彼女はそれはそれはスヴェインを愛してやまないのだと有名だった。王城に足繁く通い、スヴェインの付きまといをした挙句、婚約者にまで上り詰めた活発なご令嬢。

そこまでするご令嬢がスヴェインとライラの仲を疎ましく思わないはずがない。


イアンはシャノンがライラに危害を加えたりするのではないかと危ぶんでいた。


スヴェインは昔っからライラ、ライラとライラを追いかけ、ライラ一筋だ。そんな彼の寵愛を受けるライラはシャノンにとって煩わしい存在でしかない。

大人しい妹が、感じの悪いいじめでもされていないかと心配だった。


それとなくライラにシャノンの事を聞いてみると、


「シャノン様はとっても良いお方よ。私と殿下の幸せを願ってくれているの」


などと返ってくる。

シャノンがライラに危害を加えるのではという心配をスヴェインに話せば、


「シャノンは私の事をおもってくれているんだ。そんなことするわけが無い」


などと返ってきて話にならなかった。


そんなはずないだろうとイアンは信じられなかった。

自分の婚約者の想い人など女は排除したがるものだと、イアンはシャノンの観察を始める。

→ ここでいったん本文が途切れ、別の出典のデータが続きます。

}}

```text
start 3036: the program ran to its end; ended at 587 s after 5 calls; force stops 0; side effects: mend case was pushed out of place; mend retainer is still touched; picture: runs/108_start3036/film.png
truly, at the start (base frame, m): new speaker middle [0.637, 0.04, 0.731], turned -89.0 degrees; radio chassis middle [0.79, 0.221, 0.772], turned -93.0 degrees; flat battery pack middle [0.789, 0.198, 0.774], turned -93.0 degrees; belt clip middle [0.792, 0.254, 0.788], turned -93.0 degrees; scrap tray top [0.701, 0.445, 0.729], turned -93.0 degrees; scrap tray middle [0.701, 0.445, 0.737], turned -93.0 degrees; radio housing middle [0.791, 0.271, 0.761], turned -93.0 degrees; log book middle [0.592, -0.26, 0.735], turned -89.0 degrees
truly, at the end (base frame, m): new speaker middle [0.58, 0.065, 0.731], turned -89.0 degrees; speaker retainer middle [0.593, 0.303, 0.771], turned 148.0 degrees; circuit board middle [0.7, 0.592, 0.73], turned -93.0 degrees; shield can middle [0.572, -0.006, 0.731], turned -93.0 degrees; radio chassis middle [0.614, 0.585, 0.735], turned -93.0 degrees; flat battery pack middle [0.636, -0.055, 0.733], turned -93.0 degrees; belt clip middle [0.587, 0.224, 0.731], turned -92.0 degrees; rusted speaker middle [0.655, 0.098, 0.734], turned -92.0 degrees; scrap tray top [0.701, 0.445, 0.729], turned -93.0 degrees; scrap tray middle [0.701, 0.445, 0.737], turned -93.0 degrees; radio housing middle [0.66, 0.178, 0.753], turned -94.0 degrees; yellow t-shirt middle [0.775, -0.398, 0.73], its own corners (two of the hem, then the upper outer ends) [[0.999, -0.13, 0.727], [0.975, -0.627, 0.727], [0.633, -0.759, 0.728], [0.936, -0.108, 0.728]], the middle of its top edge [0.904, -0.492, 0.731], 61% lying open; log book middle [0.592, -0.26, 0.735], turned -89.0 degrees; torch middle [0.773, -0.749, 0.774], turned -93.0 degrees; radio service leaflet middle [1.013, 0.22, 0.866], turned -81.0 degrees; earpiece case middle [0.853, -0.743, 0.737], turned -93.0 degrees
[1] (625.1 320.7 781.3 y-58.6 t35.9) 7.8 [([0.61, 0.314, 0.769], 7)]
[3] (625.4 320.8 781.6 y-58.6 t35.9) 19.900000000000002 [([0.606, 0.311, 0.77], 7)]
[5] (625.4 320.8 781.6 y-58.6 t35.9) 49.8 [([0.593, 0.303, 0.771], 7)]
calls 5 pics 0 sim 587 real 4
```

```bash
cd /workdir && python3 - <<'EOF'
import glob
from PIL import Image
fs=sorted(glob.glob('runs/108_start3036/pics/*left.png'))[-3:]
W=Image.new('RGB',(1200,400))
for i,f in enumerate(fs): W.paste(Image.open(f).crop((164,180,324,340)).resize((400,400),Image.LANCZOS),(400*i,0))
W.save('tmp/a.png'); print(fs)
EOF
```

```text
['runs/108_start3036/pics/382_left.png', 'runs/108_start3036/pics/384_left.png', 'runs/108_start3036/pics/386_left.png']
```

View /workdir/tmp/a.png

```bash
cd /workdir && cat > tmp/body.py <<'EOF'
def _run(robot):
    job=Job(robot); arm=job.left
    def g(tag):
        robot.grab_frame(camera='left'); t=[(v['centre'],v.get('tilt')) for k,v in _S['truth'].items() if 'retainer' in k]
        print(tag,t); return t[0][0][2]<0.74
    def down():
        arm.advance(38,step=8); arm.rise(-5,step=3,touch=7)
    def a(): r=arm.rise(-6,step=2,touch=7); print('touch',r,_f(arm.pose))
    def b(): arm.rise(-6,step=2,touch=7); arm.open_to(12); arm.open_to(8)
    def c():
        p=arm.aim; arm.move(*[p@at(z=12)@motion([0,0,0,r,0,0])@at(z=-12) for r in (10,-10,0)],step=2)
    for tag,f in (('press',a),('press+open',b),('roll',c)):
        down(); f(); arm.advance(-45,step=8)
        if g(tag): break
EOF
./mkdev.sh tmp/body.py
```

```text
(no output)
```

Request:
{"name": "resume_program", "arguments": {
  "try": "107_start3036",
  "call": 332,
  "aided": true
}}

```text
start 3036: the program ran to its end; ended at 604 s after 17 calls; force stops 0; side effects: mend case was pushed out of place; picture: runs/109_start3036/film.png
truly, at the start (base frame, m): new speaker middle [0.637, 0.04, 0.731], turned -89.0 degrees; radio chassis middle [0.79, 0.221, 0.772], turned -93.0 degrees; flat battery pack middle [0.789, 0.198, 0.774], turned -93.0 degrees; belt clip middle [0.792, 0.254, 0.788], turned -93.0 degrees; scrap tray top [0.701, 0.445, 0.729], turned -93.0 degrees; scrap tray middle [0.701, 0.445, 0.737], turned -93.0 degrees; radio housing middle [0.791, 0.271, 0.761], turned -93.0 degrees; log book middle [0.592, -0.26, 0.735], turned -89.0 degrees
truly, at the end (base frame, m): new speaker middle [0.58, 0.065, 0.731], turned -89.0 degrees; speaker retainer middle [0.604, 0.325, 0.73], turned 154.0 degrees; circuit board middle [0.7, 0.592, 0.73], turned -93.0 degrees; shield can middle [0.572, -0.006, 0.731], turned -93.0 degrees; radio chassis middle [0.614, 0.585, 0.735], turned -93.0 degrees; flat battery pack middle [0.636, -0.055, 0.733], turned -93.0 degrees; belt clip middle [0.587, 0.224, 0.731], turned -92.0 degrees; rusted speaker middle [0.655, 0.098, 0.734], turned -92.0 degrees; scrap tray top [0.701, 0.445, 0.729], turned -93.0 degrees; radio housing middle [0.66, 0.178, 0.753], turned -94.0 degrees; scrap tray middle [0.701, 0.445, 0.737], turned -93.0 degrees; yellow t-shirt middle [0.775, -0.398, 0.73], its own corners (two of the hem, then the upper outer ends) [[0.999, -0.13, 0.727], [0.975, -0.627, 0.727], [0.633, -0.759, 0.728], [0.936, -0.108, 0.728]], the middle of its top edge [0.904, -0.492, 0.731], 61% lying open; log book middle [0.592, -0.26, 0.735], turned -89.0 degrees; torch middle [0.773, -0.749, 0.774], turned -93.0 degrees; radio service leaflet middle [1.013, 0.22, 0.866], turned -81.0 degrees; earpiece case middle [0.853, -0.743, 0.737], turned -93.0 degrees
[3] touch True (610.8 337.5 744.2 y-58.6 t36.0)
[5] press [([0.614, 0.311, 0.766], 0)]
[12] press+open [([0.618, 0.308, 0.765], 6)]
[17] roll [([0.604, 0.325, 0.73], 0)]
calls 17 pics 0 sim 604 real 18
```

ライラとの入れ替わりの後でライラと会話するシャノンを観察する。


「今日のドレス少し身がきついのよね。大丈夫でしたか?」

「はい。シャノン様のドレスはピッタリですよ」


そんな会話をしながら出てくる2人はまるで仲の良い姉妹のようだった。



ライラとスヴェインのデートが終わり、スヴェインと帰るシャノンを観察する。


「今日はどちらまで行かれたのですか?」

「王都の西の方だよ視察もかねていたから少し入念に回ってきたよ」

「まぁ」


そんな会話をしながら帰りの馬車に乗り込む2人は、普通の婚約者と言っても差し支えないだろう。



スヴェインとライラがデート中のシャノンを観察する。


彼女は1人で個室のあるカフェに篭もり静かに本を読んでいた。


怒るでもなく、ヒステリックになることもなく、ただ淡々とスヴェインとライラの隠れ蓑になるシャノンに、イアンは段々と同情するようになった。


(本当にシャノン嬢は忠臣なのだな)


スヴェインに話しかけられて笑うシャノンは恋する乙女そのもので、それでいてスヴェインの望みを叶えようと奔走していた。


スヴェイン、ライラからシャノンの話を聞き、自身も観察した結果、彼女はほんとうにスヴェインを想っており、それ故にスヴェインのために最善を尽くしているのだとイアンは結論づける。


(そうなってくると、あまりにもシャノン嬢が可哀想ではないか)


一人でライラの格好をして静かに本を読むシャノンを想う。

その姿はどこか寂しそうだった。